Michonne’s clearly not buying it . . . but it’s hard to tell, as Michonne seems to have exactly one expression — glower with enough intensity to melt steel.

Don’t get me wrong; I think Danai Gurira is a fine actress — but they need to give Michonne something to actually emote beyond just quiet spooky badassery.

(Also, another glossed over moment — apparently now that the situation is dire enough to allow Merle membership in the fraternity, Rick’s not going to apologize for threatening to bounce her?  And she’s not going to hold that against him?)

And then we finally get to the real meat of the episode: Andrea’s reunion with the group, which is about as friendly and heartwarming as a gloveless body cavity search by someone with badly calloused hands.


Andrea is incredulous as she can’t understand why they won’t view her as anything but a potential spy . . . and I’m still having some issues with how even meeting face-to-face with her friends, Andrea seems so completely oblivious that she’s on the wrong side.

It comes off as contrived, a grossly out-of-character, illogical path that has to be there in order to move the plot in a particular direction.  Andrea’s not stupid, and she’s the one character from the comic that I don’t think is handled well in the show.

Part of that is the necessarily deviation from the print storylines — Dale’s gone, and as such, there was never the unlikely romance between he and Andrea.  Looking back over the show’s arcs, she *does* have a track record of poor decisions: almost committing suicide at the CDC, hooking up with Shane when it was completely clear by that point he was coming undone.

I get wanting to keep the unwitting innocents in Woodbury alive, but really, she can’t get her head out of her panties long enough to see ‘Philip’ for what he actually is?

She gets angry because they’re treating her like the ‘odd man out’, but she’s still seemingly clinging to the fact that maybe Philly Baby is telling the truth and her pals did actually act as aggressors and open fire first?

The only thing that I’m holding out for here is the eventual realization (and resulting pathos) that comes from perhaps the real underlying logic behind her behavior: it has nothing to do with her ‘friends’ in Woodbury as much as it does her desire to have some semblance of civilization.

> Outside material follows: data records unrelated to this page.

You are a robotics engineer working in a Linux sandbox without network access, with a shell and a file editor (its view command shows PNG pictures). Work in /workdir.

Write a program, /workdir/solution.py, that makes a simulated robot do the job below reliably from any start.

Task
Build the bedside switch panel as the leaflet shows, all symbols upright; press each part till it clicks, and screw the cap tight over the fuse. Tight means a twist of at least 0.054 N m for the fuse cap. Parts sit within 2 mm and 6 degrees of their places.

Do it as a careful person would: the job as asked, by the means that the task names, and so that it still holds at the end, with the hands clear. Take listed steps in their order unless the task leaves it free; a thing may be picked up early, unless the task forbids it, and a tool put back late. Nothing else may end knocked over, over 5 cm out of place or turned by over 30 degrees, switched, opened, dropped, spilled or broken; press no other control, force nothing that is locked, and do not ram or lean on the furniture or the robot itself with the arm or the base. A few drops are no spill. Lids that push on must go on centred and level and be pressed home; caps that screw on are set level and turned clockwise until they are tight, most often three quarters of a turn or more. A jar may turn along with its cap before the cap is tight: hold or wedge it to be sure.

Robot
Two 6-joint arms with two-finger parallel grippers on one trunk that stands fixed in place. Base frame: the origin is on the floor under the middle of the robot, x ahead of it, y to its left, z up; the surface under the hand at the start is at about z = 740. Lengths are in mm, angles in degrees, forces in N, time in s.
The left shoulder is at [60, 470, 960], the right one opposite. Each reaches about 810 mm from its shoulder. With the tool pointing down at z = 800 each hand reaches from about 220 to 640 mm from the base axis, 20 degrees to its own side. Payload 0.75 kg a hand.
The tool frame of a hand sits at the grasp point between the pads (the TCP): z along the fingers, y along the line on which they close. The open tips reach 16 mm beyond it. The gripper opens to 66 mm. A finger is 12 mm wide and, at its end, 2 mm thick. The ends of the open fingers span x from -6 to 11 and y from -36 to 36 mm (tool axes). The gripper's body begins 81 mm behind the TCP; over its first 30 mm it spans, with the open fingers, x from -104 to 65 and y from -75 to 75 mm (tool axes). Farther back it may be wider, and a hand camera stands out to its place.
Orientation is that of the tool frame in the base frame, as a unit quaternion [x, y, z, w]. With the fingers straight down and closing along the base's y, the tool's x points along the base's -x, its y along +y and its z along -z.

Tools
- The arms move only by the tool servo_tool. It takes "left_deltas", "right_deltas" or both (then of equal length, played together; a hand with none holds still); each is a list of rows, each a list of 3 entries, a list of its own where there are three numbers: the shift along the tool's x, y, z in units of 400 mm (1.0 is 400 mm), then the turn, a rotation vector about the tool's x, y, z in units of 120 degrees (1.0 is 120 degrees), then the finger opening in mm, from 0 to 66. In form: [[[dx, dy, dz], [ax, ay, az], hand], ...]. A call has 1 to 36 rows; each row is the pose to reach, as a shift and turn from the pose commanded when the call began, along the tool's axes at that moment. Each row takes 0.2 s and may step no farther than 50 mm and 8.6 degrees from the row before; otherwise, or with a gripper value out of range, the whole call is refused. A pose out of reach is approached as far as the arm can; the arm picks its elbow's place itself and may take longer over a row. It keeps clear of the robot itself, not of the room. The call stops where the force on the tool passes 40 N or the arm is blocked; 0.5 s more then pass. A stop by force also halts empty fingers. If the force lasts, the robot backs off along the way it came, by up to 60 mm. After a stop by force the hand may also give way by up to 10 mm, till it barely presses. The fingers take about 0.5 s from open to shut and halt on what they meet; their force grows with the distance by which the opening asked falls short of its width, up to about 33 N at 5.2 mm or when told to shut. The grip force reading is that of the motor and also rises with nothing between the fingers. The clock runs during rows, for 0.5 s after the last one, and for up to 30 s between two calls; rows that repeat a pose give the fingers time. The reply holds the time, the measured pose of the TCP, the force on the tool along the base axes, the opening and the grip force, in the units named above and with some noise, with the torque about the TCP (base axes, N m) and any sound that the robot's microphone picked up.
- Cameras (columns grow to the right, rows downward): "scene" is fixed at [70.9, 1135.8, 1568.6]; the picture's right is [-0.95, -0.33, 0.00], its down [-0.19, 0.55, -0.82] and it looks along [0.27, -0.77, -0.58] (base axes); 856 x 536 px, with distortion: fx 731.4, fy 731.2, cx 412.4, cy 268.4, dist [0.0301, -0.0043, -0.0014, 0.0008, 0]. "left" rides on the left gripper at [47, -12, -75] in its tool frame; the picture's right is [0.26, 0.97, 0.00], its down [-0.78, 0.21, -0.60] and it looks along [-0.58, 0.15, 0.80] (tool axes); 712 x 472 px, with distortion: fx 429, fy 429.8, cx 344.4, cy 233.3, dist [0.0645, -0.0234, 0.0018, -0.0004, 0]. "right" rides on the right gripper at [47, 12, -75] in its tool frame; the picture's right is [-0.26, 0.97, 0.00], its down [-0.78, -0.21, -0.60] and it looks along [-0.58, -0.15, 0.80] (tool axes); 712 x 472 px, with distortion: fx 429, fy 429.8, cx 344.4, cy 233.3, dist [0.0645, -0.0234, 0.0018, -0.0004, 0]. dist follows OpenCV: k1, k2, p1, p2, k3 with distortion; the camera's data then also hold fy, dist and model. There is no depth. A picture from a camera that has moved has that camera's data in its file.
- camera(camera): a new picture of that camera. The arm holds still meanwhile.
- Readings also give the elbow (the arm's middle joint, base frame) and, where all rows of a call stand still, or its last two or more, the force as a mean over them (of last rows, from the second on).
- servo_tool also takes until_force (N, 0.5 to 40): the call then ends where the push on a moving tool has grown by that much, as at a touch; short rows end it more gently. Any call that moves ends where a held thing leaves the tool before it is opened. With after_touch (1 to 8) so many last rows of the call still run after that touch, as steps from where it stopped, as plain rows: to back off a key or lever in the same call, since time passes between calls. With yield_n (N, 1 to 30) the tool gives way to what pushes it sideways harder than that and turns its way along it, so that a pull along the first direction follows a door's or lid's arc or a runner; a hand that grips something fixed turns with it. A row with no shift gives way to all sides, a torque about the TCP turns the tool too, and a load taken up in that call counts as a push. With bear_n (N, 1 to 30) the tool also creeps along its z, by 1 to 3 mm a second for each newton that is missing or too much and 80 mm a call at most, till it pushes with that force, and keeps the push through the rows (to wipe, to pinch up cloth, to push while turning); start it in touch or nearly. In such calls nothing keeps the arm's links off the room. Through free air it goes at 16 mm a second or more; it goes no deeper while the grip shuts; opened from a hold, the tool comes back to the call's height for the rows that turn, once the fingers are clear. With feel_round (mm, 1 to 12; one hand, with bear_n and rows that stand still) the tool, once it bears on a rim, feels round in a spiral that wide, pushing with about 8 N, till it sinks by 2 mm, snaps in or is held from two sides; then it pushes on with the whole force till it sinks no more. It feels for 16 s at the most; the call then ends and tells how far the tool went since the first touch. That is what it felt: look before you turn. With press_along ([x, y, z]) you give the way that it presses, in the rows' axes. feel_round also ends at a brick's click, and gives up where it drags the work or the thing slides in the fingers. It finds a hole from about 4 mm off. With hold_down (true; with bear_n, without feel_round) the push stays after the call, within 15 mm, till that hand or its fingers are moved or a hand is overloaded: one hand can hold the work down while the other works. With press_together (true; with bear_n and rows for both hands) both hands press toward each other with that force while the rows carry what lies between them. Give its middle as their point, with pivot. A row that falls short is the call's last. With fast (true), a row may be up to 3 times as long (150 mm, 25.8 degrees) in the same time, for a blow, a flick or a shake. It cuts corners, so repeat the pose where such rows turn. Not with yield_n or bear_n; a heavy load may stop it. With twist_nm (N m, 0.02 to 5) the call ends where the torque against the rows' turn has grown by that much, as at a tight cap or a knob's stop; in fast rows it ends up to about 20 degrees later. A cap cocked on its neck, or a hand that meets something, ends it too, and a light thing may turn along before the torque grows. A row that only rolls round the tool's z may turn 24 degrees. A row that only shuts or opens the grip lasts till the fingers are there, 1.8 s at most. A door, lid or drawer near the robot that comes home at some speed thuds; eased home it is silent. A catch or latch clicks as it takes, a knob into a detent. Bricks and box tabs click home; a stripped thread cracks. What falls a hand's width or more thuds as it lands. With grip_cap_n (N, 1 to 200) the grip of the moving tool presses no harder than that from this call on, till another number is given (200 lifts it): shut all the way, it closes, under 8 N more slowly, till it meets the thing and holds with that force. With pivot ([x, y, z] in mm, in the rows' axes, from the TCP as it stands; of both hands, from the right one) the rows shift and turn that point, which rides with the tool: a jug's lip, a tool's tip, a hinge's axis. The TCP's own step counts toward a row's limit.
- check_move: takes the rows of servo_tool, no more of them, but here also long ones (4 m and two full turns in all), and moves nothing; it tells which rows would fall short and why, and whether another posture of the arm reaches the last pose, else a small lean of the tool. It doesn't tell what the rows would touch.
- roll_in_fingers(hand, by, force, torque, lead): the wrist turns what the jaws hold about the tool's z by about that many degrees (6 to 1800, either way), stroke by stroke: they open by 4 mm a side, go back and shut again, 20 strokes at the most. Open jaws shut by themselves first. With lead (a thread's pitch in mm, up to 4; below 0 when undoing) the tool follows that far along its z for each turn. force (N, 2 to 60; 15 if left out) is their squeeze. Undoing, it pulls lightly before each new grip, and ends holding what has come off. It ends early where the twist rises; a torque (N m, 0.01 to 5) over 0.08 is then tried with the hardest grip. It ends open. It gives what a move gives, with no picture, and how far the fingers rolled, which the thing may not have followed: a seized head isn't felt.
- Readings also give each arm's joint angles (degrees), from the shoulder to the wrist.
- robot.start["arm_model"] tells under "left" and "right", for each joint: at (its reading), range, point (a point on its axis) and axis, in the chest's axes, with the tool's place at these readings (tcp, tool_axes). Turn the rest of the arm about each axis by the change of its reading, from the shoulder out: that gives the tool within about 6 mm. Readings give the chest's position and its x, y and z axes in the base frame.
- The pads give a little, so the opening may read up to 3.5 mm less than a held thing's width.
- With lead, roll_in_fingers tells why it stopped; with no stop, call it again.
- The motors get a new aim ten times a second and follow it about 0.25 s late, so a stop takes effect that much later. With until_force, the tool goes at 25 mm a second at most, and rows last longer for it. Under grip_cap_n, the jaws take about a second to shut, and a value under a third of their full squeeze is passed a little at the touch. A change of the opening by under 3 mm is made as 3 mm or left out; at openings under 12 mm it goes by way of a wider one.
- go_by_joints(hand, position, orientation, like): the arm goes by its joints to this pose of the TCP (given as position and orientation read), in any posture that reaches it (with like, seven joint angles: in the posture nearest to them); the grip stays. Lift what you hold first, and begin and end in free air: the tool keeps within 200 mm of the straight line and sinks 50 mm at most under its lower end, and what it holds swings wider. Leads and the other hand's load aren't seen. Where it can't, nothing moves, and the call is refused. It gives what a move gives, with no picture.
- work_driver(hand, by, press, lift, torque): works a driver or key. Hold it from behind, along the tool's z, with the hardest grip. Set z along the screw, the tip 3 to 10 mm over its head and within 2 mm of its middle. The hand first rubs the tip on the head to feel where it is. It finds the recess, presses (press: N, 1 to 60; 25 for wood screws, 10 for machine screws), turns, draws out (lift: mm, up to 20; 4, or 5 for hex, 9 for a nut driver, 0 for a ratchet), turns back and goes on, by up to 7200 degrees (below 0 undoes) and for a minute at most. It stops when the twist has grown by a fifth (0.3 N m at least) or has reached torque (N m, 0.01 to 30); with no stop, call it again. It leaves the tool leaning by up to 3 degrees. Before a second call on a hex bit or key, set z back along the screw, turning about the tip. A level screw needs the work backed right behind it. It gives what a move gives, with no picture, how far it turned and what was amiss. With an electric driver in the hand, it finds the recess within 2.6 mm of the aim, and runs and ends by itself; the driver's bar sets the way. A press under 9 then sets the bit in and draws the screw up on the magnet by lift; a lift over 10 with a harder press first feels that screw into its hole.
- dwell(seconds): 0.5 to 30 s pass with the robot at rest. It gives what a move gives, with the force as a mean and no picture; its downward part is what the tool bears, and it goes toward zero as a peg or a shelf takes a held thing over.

Seeing Andrea inside the prison, freshly showered and stylishly dressed while the others are disheveled, dirty, and marinating in their own sweat was a great visual contrast, and the brief and terse solo conversation between Michonne and Andrea strongly alludes to that direction.

Things are not going to turn out remotely well, and when Andrea does come to grips that she sold her soul for a hot bath, clean clothes, and a good wine-fueled lay in a soft bed, she’s going to be VERY, very sorry.  That will be a good, juicy character arc.

But if she’s going to keep being just plain errant and poorly written, just thrown around like a deus ex machina ragdoll  . . . I like Laurie Holden and all, but it’s time to put Andrea out of her misery.


Before Andrea returns to Woodbury, Carol gives her the suggestion of being a literal femme fatale: get the Governor exhausted and asleep (yeah, like she’s got to be told to do that), then take him out when he least expects it.

If she truly wants to end this, it’s the only way: Rick has made it clear they’ll keep butting heads until one side or the other is wiped out, that there will be no truces or cease-fires.

While Andrea makes her way back, and Beth regales the downtrodden group in the darkened prison with a song, Rick lays out his next step to Daryl and Hershel — he’s taking Michonne and Carl and they’re going shopping for some serious firepower.

The episode ends with a nude Andrea, hovering in shadow, holding a knife near Philip’s throat as he sleeps . . . then backing off.

Ten bucks says his good eye was open the whole time, and come Sunday, Blondie’s going to get a bitter taste of what the Governor is really capable of, then dropped unceremoniously on the prison’s doorstep.